I add conditioning days to the lighter or more moderate days, mostly from a length-of-time standpoint, both in the gym and in the time it takes to recover. Conditioning workouts, if done with high intensity, are super tough! Overloading my system on heavy days + conditioning is too much; I’d never recover properly to produce enough force for my lifts (with sound movement patterns, anyway) the next day, plus I’d just feel terrible, which is rarely (heh.) the goal.
Placing the conditioning workouts where we will be able to both drive the intensity highest (lighter lift days or days where the posterior chain is activated and primed for movement) and recover in time for heavy lifts is vital to being able to achieve both strength + body change goals. I find many programs run into trouble by trying to do too much all at once, leaving you exhausted after a week or two, and giving up after three, leaving you pretty much right back where you started (we’ve all been there, myself included.).

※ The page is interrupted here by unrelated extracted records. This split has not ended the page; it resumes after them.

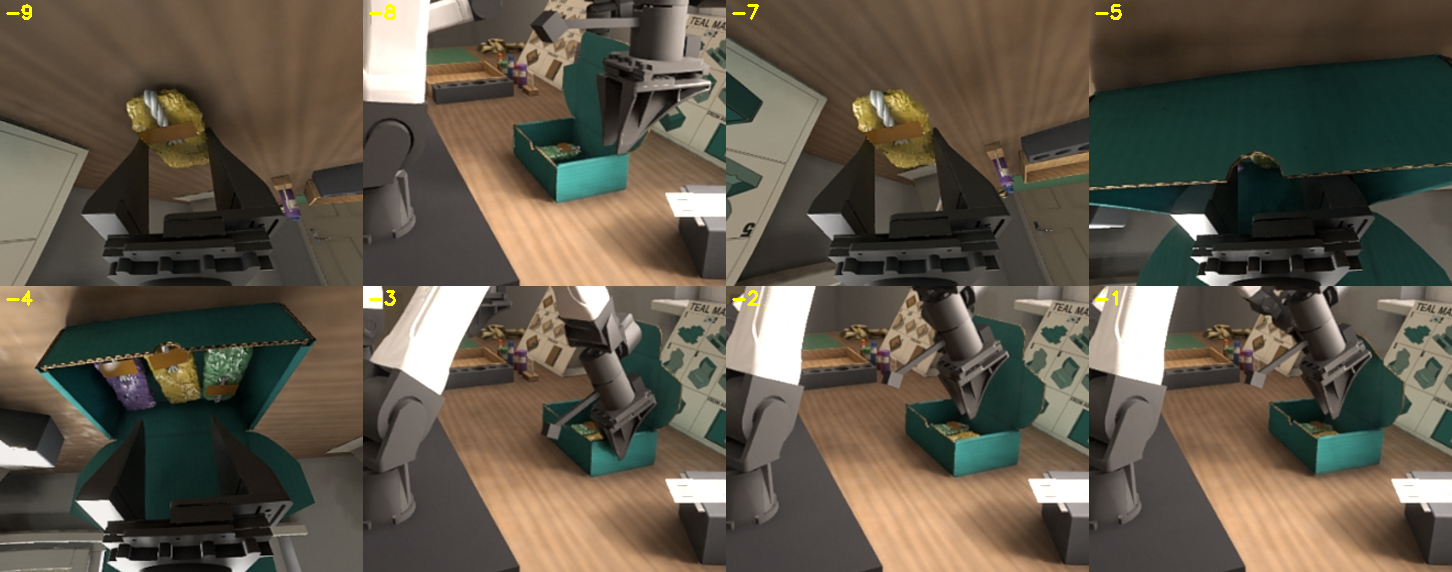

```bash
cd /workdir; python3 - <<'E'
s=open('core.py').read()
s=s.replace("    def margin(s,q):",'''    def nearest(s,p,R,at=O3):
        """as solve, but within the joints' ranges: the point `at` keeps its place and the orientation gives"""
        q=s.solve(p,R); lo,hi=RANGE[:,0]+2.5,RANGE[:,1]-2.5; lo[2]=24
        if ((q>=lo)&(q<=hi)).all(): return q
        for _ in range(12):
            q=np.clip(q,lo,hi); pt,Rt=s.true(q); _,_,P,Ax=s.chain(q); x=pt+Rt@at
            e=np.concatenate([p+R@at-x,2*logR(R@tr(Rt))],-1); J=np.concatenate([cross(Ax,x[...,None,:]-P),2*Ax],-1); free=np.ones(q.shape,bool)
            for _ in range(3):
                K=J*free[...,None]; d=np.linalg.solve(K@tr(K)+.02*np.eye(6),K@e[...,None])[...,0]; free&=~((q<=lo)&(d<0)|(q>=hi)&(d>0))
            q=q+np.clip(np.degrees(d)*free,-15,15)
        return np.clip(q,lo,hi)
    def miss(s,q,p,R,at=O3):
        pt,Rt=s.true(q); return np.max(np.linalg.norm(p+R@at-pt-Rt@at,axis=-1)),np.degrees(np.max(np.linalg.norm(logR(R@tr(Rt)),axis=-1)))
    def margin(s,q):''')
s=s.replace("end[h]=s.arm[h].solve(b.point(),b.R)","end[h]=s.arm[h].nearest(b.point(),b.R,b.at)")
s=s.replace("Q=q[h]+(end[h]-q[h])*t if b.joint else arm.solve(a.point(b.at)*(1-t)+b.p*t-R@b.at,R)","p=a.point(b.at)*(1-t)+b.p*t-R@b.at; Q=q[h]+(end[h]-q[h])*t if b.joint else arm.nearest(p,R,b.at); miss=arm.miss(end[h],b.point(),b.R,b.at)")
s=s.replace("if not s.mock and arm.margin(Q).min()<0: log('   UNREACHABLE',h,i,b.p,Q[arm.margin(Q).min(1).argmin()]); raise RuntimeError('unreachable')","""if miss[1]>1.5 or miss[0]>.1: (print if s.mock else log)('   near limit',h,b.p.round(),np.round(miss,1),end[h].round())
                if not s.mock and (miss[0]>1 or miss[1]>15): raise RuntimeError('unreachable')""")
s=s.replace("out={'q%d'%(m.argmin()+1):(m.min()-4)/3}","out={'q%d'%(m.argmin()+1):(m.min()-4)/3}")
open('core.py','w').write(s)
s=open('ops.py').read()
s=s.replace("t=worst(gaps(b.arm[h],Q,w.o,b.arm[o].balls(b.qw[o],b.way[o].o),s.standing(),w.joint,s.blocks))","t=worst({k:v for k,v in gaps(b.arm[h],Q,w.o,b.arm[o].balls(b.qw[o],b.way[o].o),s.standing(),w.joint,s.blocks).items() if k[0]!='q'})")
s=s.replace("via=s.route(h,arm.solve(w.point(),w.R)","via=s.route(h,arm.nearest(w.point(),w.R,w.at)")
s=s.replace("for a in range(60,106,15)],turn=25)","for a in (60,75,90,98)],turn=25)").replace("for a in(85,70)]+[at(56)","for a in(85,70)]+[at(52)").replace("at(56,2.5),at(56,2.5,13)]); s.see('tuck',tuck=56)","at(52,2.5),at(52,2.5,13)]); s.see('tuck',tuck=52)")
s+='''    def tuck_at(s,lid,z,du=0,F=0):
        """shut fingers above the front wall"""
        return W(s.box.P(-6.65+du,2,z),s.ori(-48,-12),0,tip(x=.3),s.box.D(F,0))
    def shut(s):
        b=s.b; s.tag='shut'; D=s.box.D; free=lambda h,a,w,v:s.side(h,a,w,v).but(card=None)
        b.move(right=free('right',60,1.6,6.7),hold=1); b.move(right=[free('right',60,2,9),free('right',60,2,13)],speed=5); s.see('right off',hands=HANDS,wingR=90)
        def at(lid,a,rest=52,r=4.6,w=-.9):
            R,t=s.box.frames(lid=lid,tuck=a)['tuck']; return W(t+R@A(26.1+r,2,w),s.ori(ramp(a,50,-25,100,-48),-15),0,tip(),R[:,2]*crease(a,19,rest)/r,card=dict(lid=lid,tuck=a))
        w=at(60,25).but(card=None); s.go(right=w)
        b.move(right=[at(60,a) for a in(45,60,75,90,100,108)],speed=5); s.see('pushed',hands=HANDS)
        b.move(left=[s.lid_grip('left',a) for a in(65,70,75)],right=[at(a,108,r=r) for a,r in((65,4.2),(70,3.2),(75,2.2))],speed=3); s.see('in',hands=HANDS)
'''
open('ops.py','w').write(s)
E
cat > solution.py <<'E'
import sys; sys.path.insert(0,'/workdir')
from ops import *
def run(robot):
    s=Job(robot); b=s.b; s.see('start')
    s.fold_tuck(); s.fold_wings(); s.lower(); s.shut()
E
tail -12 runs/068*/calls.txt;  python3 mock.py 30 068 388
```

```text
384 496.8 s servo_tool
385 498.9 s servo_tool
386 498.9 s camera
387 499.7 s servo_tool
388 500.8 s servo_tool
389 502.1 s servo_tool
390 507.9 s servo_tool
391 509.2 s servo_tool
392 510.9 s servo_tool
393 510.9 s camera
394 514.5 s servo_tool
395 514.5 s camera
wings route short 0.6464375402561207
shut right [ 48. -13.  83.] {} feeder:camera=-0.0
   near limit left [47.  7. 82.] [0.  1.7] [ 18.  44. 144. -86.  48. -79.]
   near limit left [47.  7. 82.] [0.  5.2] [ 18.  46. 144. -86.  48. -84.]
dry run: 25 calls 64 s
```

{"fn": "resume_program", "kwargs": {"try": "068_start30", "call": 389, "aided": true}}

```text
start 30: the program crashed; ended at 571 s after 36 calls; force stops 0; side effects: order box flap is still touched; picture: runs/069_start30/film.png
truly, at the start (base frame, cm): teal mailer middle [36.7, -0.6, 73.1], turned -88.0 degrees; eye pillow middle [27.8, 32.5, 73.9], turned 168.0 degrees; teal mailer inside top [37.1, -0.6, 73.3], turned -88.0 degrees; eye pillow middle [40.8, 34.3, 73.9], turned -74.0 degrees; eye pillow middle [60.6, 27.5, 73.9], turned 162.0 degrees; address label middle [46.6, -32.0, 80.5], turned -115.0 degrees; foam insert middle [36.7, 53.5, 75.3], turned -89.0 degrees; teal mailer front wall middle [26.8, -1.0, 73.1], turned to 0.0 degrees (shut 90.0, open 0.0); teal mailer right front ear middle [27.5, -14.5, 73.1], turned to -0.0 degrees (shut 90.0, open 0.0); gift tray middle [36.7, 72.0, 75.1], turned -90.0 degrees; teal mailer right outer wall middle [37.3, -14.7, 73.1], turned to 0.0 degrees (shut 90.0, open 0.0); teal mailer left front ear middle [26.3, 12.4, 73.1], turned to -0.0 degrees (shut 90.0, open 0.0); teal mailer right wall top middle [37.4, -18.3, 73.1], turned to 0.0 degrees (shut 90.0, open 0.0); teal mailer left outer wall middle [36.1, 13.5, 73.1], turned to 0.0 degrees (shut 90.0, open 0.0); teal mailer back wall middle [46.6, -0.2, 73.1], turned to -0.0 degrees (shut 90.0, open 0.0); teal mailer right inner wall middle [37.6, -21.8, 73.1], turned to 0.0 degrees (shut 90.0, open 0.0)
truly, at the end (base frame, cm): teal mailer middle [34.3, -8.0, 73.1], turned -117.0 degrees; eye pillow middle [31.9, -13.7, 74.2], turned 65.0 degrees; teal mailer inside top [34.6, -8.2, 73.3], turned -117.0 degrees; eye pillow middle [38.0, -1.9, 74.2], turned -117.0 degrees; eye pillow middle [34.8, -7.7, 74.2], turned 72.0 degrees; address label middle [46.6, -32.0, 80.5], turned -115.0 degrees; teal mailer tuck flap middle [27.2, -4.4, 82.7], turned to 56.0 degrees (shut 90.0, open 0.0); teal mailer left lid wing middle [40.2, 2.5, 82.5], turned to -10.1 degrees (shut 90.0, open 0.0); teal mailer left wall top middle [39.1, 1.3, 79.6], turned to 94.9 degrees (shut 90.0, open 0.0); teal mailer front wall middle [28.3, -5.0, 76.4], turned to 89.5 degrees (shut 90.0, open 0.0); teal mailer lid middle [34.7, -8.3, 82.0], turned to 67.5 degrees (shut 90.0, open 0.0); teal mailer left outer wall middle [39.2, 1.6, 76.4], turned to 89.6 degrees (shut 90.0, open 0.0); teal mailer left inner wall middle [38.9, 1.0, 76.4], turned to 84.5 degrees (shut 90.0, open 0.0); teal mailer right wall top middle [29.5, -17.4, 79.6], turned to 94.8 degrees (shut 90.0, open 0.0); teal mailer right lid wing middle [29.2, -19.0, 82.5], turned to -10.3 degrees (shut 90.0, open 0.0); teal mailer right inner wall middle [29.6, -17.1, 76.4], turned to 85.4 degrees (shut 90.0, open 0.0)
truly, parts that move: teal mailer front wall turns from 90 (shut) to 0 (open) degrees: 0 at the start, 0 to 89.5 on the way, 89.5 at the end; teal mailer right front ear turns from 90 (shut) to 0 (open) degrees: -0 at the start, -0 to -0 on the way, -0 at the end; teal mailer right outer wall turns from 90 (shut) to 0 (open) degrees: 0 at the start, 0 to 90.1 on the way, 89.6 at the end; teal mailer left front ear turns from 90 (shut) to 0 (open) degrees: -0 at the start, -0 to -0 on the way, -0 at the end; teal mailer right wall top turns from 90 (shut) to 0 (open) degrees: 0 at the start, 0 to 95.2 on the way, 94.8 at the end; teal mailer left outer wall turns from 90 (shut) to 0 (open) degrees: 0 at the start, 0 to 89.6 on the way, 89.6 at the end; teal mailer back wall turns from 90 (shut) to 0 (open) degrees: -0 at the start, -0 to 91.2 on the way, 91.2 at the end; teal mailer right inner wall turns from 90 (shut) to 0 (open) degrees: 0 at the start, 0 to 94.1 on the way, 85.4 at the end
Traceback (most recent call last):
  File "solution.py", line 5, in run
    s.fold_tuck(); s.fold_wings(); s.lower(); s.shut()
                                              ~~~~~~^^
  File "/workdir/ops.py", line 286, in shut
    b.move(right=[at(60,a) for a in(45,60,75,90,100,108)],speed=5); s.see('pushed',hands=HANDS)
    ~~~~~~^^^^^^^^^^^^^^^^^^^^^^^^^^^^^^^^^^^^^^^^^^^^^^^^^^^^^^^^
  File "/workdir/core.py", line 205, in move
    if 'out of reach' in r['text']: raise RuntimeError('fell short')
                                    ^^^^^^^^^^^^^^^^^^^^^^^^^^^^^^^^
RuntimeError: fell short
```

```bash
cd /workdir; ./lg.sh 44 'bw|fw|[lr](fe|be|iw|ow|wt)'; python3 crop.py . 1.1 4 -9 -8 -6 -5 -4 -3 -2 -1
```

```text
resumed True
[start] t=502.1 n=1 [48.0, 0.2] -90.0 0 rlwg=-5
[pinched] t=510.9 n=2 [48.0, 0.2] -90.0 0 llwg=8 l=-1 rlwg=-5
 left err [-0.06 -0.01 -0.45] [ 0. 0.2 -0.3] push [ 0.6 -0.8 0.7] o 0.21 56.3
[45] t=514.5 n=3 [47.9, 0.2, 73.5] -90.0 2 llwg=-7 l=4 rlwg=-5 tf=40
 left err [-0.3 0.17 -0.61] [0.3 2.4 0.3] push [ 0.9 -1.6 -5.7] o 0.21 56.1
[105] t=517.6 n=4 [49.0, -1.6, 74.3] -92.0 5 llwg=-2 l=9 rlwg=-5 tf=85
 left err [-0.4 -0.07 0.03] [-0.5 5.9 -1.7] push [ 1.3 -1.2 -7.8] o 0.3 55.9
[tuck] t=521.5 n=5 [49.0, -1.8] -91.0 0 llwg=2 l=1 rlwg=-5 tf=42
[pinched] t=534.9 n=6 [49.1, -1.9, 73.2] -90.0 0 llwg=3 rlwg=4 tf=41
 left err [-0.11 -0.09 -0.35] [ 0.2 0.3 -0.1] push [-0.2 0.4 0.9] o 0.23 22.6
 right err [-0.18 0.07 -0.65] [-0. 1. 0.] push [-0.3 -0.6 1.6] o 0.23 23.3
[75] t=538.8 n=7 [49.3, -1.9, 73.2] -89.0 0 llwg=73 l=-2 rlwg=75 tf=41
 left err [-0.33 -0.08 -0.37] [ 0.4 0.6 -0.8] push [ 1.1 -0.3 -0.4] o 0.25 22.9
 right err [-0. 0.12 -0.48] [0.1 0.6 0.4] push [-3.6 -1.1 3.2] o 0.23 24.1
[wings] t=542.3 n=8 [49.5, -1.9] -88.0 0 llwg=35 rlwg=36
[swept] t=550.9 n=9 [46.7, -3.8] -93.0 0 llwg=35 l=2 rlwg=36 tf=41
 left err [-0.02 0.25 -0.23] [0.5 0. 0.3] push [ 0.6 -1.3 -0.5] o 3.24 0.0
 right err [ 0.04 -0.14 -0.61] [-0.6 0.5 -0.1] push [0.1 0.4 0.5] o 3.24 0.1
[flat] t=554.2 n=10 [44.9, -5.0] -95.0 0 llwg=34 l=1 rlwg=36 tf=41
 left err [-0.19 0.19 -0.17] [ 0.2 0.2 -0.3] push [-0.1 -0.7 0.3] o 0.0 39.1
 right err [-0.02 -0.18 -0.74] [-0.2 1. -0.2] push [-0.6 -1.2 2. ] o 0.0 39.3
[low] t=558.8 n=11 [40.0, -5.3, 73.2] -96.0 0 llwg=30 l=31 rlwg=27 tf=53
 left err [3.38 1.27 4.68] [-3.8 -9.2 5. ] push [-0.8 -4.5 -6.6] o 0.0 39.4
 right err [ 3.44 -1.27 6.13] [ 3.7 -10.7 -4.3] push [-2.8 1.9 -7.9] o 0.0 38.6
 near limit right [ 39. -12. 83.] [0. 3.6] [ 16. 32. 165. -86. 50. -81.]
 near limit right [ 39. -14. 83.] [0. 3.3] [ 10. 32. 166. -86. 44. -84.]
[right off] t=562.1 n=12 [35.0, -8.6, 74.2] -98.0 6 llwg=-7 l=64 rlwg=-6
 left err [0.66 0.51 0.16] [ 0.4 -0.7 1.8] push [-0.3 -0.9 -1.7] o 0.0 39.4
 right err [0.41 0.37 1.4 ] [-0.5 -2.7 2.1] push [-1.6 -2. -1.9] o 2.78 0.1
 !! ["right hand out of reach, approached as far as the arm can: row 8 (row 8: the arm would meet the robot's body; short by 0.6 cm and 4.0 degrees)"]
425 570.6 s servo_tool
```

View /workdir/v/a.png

Finding a balance is huge. This is what works for me and many clients, but all programs are adaptable to your individual needs. Working in the realm of high intensity + building strength is where the magic happens. Figuring out strategies to do both in the context of real life was the game changer for my consistency in workouts, because I was actually having fun AND seeing results. Hopefully our discussions the last three weeks have helped spur you to examine what you’re doing, why it is or isn’t working, and what you love about exercise in the first place, so that we can level up and get you to where you want to be in a shorter amount of time.